Nevertheless, Baker Botts is not shy about touting Baker’s experience to clients interested in Saudi Arabia and the Middle East. On its website, the firm says clients can use Baker as “an additional resource on which to rely regarding their activities in the region.” Nor is it shy about trying to cash in on the expertise of Robert Jordan, who is the former US ambassador to Saudi Arabia. Within a few months of moving into the White House, George W. Bush named Jordan–the Baker Botts lawyer who had represented him in the early 1990s while the Securities and Exchange Commission (SEC) was investigating Bush’s sale of stock in Harken Energy–to be his representative in Riyadh.

Jordan quit his post in Riyadh earlier this year. When he returned to Dallas in April, Baker Botts rehired him and promptly put out a press release saying that Jordan’s “wealth of knowledge relating to international matters and key development initiatives in the Middle East will be a great asset to our firm.”

Meanwhile, back in Houston, Baker Botts is taking care of another charter member of the Texas crony network: Halliburton. Unfortunately for the oil services giant, Dick Cheney’s ineptitude as CEO has left it with a panoply of legal problems. These include allegations that it engaged in improper accounting (Halliburton recently agreed to pay a $7.5 million fine to the SEC to settle that problem); ongoing investigations by the Pentagon into apparent overbilling for its logistics work in Iraq; and a wide-ranging investigation by French and American authorities into allegations that Halliburton employees paid bribes to secure a contract for a liquefied natural gas plant in Nigeria [see Doug Ireland, “Dick Cheney and the $5 Million Man,” posted June 18 at www.thenation.com/doc.mhtml?i=20040705&s=ireland].

Much of the work for Halliburton is being handled by James Doty, a partner at Baker Botts’s Washington office. During the first Bush Administration, Doty spent two years as the general counsel for the SEC. In response to questions about its dealings with Baker Botts, Halliburton issued a statement that said Baker Botts is “one of the best firms in the country and, as such, has a great many exceptional lawyers who, because of their skill, attract prominent clients, of whom we are proud to be included.”

Of course Baker Botts employs excellent lawyers. No doubt about it. It’s also true that Halliburton’s alliance with Baker Botts provides yet another example of how the Texas crony network looks after its own.

On September 2 the Houston Chronicle was the first to report that Baker was joining George W. Bush’s campaign.
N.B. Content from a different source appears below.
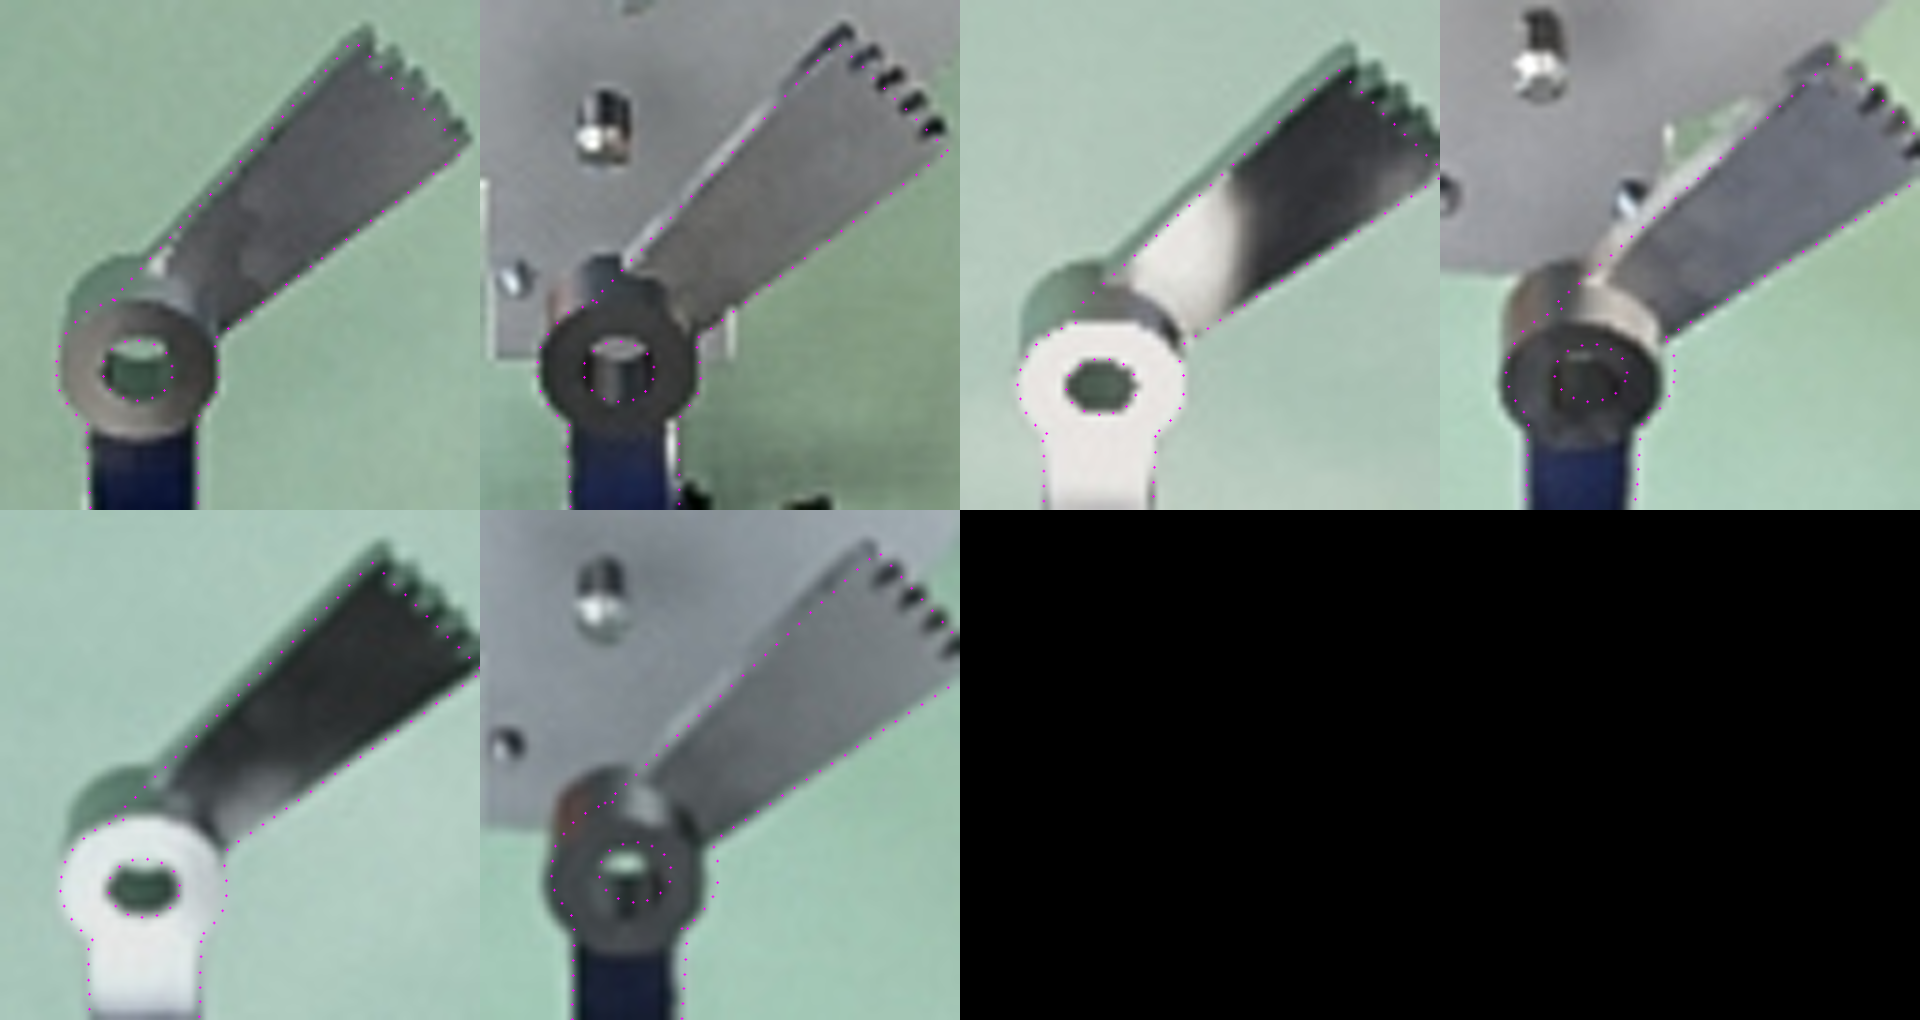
Baker–who has played a key role in six of the last seven presidential elections, including all four of the races in which a man named Bush has been a candidate–was chosen to joust with Democrat Vernon Jordan over the rules and format for the presidential debates.

Now that that job is done, Baker will surely continue being the Bush family’s consigliere. If the younger Bush’s campaign begins to falter, or if there’s controversy after the polls close, count on Baker to re-emerge as Bush’s field marshal. And if Baker can help secure another quadrennium in the White House for the Bushes, Baker Botts will–once again–reap the benefits.